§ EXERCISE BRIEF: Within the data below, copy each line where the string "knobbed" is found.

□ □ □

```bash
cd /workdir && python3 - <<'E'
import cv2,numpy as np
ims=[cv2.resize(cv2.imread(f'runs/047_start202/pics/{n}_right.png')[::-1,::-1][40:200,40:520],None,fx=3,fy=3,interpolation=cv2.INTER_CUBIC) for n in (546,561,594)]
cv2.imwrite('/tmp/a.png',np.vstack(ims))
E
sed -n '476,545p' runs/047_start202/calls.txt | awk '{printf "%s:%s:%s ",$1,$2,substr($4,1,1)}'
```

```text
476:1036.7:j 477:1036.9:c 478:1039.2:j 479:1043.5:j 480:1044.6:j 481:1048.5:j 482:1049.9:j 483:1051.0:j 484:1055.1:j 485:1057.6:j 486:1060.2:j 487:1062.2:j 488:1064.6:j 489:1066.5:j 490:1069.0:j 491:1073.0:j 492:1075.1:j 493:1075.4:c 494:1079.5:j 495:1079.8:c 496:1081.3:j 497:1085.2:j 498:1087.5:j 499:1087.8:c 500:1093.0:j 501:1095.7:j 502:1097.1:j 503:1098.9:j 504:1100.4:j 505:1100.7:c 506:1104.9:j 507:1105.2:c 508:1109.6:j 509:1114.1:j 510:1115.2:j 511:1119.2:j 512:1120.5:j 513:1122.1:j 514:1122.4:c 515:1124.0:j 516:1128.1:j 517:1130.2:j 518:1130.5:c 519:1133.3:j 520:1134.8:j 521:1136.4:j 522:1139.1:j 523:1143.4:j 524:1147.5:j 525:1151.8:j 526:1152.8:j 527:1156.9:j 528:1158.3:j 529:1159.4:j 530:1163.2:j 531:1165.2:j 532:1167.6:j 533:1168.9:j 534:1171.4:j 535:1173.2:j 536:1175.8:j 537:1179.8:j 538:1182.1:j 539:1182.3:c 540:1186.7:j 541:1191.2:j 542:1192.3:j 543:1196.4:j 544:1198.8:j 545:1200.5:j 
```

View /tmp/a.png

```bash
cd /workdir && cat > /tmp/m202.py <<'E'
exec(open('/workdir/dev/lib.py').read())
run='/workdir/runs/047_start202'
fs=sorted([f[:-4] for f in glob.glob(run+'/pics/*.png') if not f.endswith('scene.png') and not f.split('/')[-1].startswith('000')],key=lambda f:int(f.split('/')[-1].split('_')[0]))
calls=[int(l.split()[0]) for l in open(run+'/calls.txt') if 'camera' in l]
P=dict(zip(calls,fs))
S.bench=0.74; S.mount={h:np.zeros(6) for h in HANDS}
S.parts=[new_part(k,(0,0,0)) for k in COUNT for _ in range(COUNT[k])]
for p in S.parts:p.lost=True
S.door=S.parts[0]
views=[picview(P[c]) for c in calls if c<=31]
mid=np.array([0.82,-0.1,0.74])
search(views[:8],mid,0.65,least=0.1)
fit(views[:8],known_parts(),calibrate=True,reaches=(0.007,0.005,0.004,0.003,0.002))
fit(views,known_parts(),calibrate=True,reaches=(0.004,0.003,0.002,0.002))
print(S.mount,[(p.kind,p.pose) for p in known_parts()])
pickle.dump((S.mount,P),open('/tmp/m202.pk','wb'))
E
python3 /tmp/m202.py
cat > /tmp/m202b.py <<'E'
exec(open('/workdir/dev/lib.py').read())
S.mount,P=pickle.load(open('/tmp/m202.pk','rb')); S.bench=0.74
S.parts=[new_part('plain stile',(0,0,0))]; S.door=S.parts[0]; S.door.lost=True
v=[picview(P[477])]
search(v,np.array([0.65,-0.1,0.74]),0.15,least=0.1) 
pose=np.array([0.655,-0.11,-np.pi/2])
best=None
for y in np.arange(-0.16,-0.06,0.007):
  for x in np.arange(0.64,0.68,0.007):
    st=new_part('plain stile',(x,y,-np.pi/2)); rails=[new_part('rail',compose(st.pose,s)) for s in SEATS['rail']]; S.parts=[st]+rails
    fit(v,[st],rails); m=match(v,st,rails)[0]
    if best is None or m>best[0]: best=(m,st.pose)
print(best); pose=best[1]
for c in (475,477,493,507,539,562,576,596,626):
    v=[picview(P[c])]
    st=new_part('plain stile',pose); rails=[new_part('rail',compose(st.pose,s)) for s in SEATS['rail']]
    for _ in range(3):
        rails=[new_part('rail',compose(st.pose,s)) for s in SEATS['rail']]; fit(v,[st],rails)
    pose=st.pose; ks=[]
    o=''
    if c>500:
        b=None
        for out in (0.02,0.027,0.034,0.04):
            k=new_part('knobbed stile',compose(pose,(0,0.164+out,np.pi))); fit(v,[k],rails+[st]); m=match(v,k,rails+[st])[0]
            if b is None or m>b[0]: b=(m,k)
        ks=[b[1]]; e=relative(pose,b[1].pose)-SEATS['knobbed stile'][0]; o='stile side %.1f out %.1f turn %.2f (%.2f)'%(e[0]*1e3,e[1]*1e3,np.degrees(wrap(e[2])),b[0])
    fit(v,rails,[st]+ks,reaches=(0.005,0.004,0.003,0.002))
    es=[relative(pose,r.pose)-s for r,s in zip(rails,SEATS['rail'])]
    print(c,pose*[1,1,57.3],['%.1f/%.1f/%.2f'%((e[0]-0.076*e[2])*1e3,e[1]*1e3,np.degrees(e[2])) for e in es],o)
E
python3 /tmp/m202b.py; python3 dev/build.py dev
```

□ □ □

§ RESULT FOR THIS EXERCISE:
            k=new_part('knobbed stile',compose(pose,(0,0.164+out,np.pi))); fit(v,[k],rails+[st]); m=match(v,k,rails+[st])[0]
        ks=[b[1]]; e=relative(pose,b[1].pose)-SEATS['knobbed stile'][0]; o='stile side %.1f out %.1f turn %.2f (%.2f)'%(e[0]*1e3,e[1]*1e3,np.degrees(wrap(e[2])),b[0])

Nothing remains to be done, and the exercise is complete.